Before the ski-fields of Mt. Ruapehu were developed and commercialized, Ohakune was a slumbering hamlet famous for growing carrots and other market gardening. Then came ski-ing, then came aprés ski and the need for entertainment at the end of the day. When,in 1987, I saw this so-called night club housed in an obviously pre-ski era clapboard building I couldn't help being amused at what looked like an attempt to create 'sin city' by some local entrepreneur; and I wondered what could possibly go on inside its ancient rooms!

Is it still there? I doubt it. The Ruapehu ski-ing industry has become as sophisticated as any in the world and if you want excitement in Ohakune these days you'll probably not find it at the Hot Lava Night Club.

© DON DONOVAN
donovan@ihug.co.nz

21 March 2011

New Zealand Odyssey: 'Ongarue', A Whanganui River Steamer, Pipiriki

'New Zealand Odyssey', published in 1989 by Heinemann, was authored by me, Don Donovan (who did the text and illustrations) and Euan Sarginson, who did the photography and design. In this series of blog posts, I will publish some of my drawings.



This is the river steamer Ongarue that, with many others, used to carry passengers, tourists, livestock and freight from Wanganui to Pipiriki - a small town in the heart of the bush - up the serpentine Whanganui River. I found it on the bank at Pipiriki, chocked up as a memorial to the great days of river travel.

In 1987, when I did this drawing, the long road between the two towns, roughly following the course of the river, was narrow with a thousand bends and a surface like the moon. No wonder they used to travel by boat up this river whose history, both Maori and European has been as turbulent as some of its rapids above Pipiriki.

© DON DONOVAN
donovan@ihug.co.nz


20 March 2011

New Zealand Odyssey: The Ratana Church at Raetihi.

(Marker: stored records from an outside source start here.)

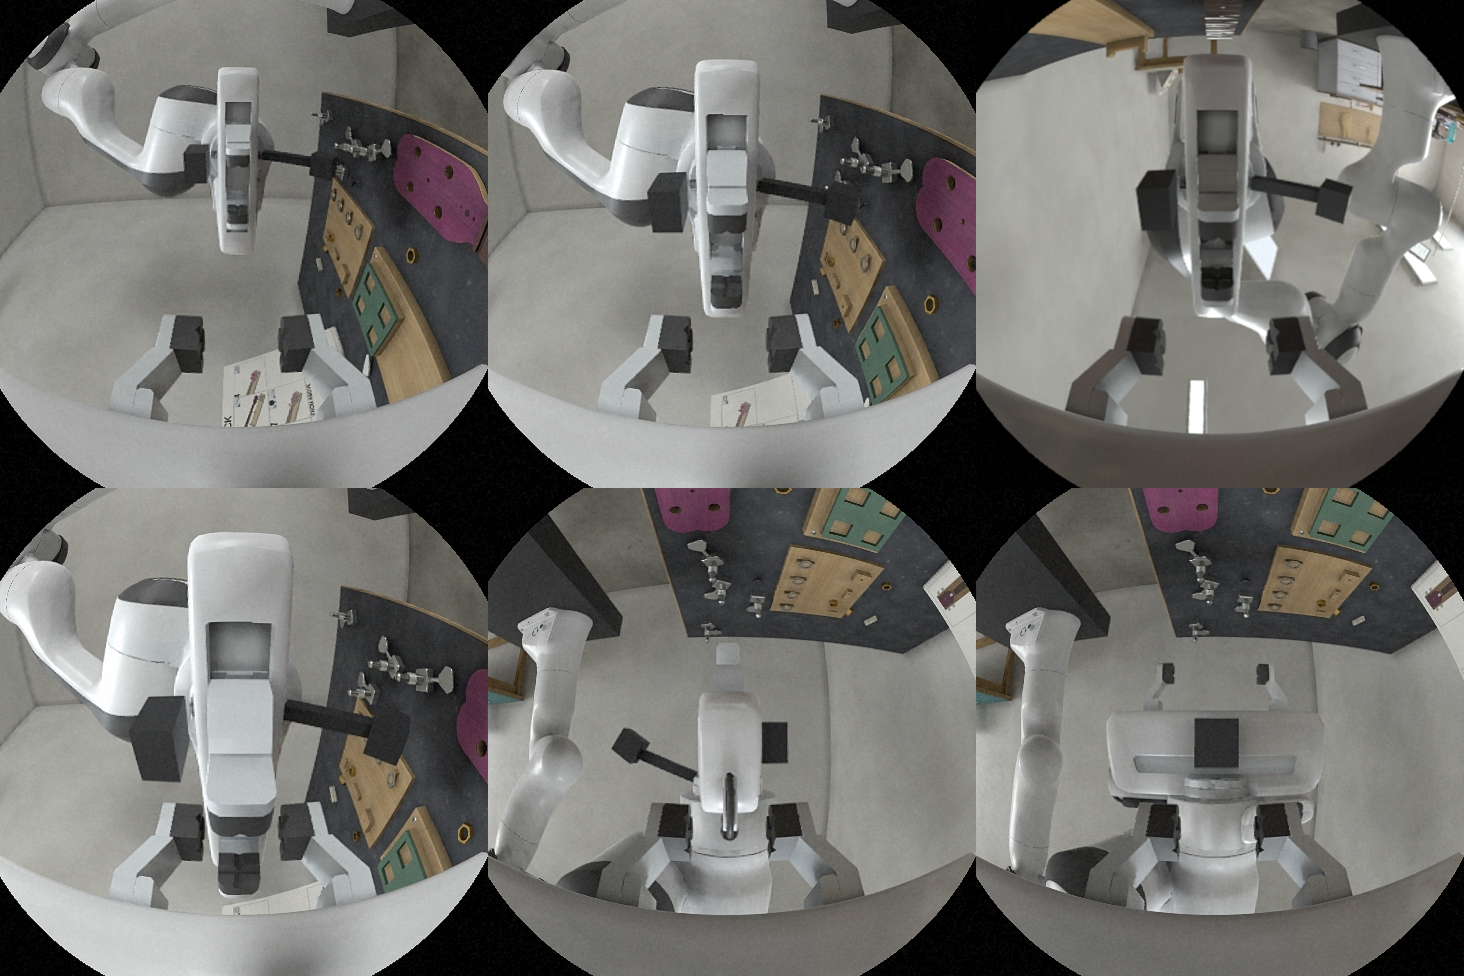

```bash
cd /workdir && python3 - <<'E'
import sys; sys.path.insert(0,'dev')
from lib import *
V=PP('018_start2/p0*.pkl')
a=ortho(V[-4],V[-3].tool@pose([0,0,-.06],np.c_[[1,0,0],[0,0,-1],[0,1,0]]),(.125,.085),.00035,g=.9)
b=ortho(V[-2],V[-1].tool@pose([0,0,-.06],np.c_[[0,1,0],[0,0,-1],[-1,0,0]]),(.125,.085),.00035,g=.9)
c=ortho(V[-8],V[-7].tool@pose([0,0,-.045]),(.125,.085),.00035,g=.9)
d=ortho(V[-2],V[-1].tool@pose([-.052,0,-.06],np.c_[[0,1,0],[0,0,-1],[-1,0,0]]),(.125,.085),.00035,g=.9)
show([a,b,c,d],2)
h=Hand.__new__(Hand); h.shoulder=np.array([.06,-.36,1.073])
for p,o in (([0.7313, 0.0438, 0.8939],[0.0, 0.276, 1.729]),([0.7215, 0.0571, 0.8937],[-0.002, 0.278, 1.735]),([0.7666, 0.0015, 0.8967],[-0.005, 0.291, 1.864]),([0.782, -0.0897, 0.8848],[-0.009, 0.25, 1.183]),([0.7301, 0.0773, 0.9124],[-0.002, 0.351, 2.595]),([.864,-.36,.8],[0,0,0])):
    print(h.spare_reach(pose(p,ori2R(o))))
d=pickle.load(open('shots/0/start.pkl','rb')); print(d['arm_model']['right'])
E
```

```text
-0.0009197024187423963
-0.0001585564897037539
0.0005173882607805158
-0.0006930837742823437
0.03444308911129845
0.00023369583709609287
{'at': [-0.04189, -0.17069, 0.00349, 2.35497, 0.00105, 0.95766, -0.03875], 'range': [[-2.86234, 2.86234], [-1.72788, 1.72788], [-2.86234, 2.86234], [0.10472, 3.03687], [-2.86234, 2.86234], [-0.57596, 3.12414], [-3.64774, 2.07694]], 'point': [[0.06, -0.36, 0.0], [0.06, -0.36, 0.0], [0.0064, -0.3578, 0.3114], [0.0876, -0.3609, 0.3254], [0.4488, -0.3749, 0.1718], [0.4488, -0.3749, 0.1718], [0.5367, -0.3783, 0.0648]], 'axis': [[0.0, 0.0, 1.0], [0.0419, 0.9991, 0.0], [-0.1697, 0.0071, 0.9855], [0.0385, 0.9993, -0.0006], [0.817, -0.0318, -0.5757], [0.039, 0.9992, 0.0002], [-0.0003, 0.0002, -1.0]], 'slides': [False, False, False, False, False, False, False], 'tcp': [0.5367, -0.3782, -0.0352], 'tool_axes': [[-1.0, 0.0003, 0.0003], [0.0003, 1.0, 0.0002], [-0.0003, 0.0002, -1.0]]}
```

'New Zealand Odyssey', published in 1989 by Heinemann, was authored by me, Don Donovan (who did the text and illustrations) and Euan Sarginson, who did the photography and design. In this series of blog posts, I will publish some of my drawings.



By rights this should be a photograph because the church was lassoed by sunlight against a stormy sky and while it's easy to dramatize art, photography, despite Photoshop, is closer to reality and therefore more believable.

The unique Ratana churches all have the twin tower feature. Their existence started in the late 1920s with Tahupotiki Wiremu Ratana, a Maori Methodist minister who had a vision that led him to proselytize to such effect that the Ratana faith is now so strong, politically, that New Zealand's politicians take it seriously enough to compete with each other to gain Ratana support.

© DON DONOVAN
donovan@ihug.co.nz

19 March 2011

New Zealand Odyssey: Greytown Borough Council building 1878. Wairarapa

'New Zealand Odyssey', published in 1989 by Heinemann, was authored by me, Don Donovan (who did the text and illustrations) and Euan Sarginson, who did the photography and design. In this series of blog posts, I will publish some of my drawings.



This handsome building of 1878 stands in the main street of Greytown and houses the borough council offices. It's another of those New Zealand wooden buildings that really ought to be of masonry. But it works very well, is finely proportioned and shows great dignity. In the pediment over the door is carved a cameo of a woman's head; I wonder who she was?

© DON DONOVAN
donovan@ihug.co.nz


18 March 2011

New Zealand Odyssey: Centennial Ladies' Rest Room, Greytown, Wairarapa

'New Zealand Odyssey', published in 1989 by Heinemann, was authored by me, Don Donovan (who did the text and illustrations) and Euan Sarginson, who did the photography and design. In this series of blog posts, I will publish some of my drawings.


There was a war going on in 1940 so the installation of a war memorial from public funds would have been premature. But it was one hundred years after the foundation of the town so they decided to build a commemorative loo for ladies. ('Rest Room' is a New Zealand euphemism for lavatory, a word the locals find hard to say). What the local men were supposed to do escapes me; I guess go in the bushes like most Greytown farmers had for the last 100 years?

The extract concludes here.